A lack of education and necessary skills left Tin Tin Aye hailing from Hpa-an within the Kayin State, Myanmar living within limited means. With her own family struggling financially, when Tin Tin Aye married and bore 5 children, access to appropriate funds became more of an issue.

 

In an attempt to alleviate their situation, her husband opted to seek employment overseas in Malaysia. In order to do this Tin Tin Aye and her family had to borrow funds from local money lenders who charge high interest rates to be able to afford to send her husband to work for an agency abroad. The first money lender they encountered cheated them and took their money. The second time round, Tin Tin Aye’s family were successful but their debt had increased. What was meant to be a way to get Tin Tin Aye and her family out of debt turned out to be an unsuccessful venture. Her husband’s wages were not enough to cover the expenses back home, and the separation was hard.
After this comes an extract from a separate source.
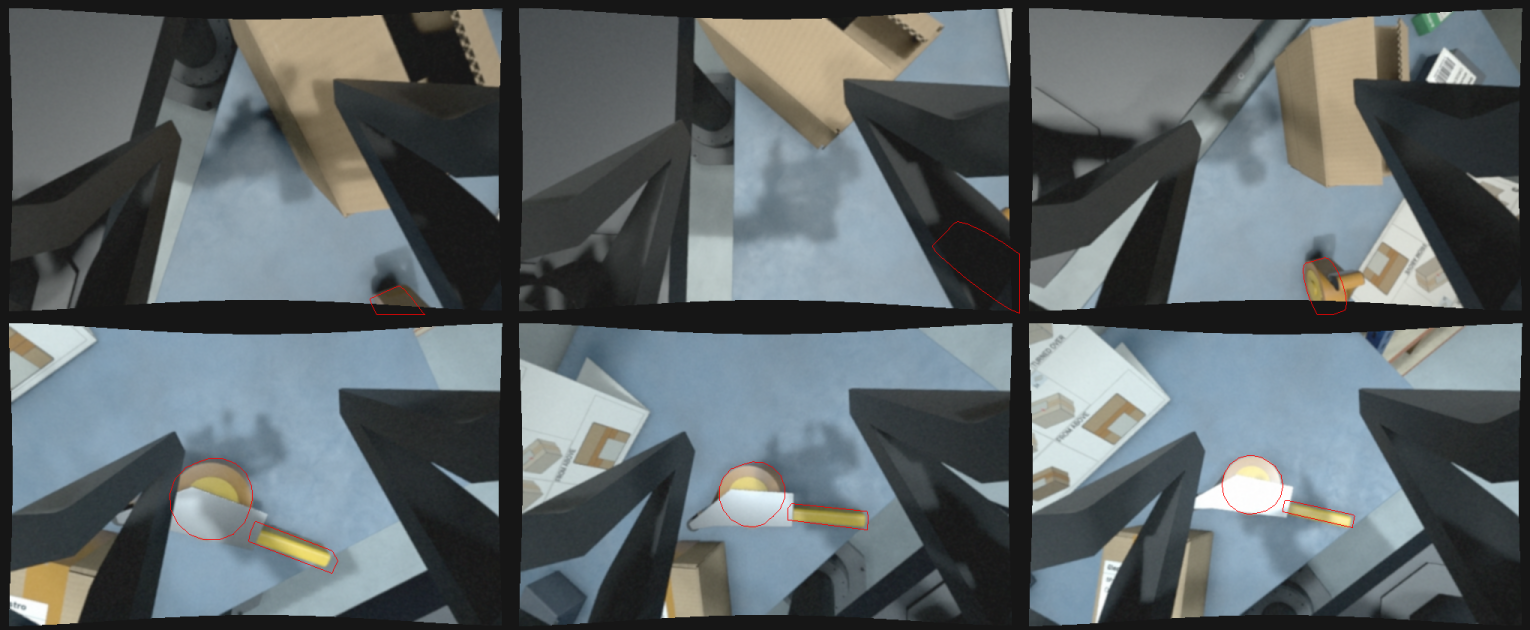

With the decision made for Tin Tin Aye’s husband to return home and seek work locally, her husband’s health deteriorated resulting in more funds needed to be borrowed from the local money lender incurring more debt.

 

In a relatively hopeless situation with Tin Tin Aye’s children growing older and their fees becoming more expensive, Tin Tin Aye became desperate. With the lack of relevant skills to secure employment of her own, Tin Tin Aye turned to gambling – an activity against government regulation. Losing the majority of money she gambled away, Tin Tin Aye’s family, friends and neighbours started mocking and criticizing her. Finally, Tin Tin Aye decided to turn to God and prayed for him to open up a way for her.

 

Unexpectedly, Tin Tin Aye received a brochure outlining ADRA Myanmar’s project aptly named ‘Vocational Training to Support Livelihoods’ (VTSL) which was being implemented within the local area aimed at disadvantaged youth who are unable to continue their education or lack relevant skills in order to seek employment for income generation purposes. Tin Tin Aye immediately signed up for sewing training that was at no cost to her and was selected to take part as a beneficiary in the project.

 

Inspired by one of her trainers who encouraged Tin Tin Aye to work hard and do her best, Tin Tin Aye became a determined student. The sewing training providing training in how to sew garments, life skills training and small business skills training. As Tin Tin Aye began to excel as a result of her training, she was able to open up her own shop aptly named ‘KOO’.

 

Within the first month, Tin Tin Aye’s income was 30,000 kyats, increasing each month thereafter. After three months, her income increased to 100,000 kyats. With this new found income, Tin Tin Aye and her husband were able to support their children and their family as well as pay off all their prior debts. Free of resorting to gambling for unreliable monetary benefit, Tin Tin Aye now has the skills she needs to start her own business, and as a result has a sustainable income to contribute to affording her families expenses. Tin Tin Aye is a more positive person with a newfound attitude and zest for life. Upon reflection, Tin Tin Aye stated that, “time is so precious to me, I am very proud of myself as I can also contribute to supporting my family together with my husband”.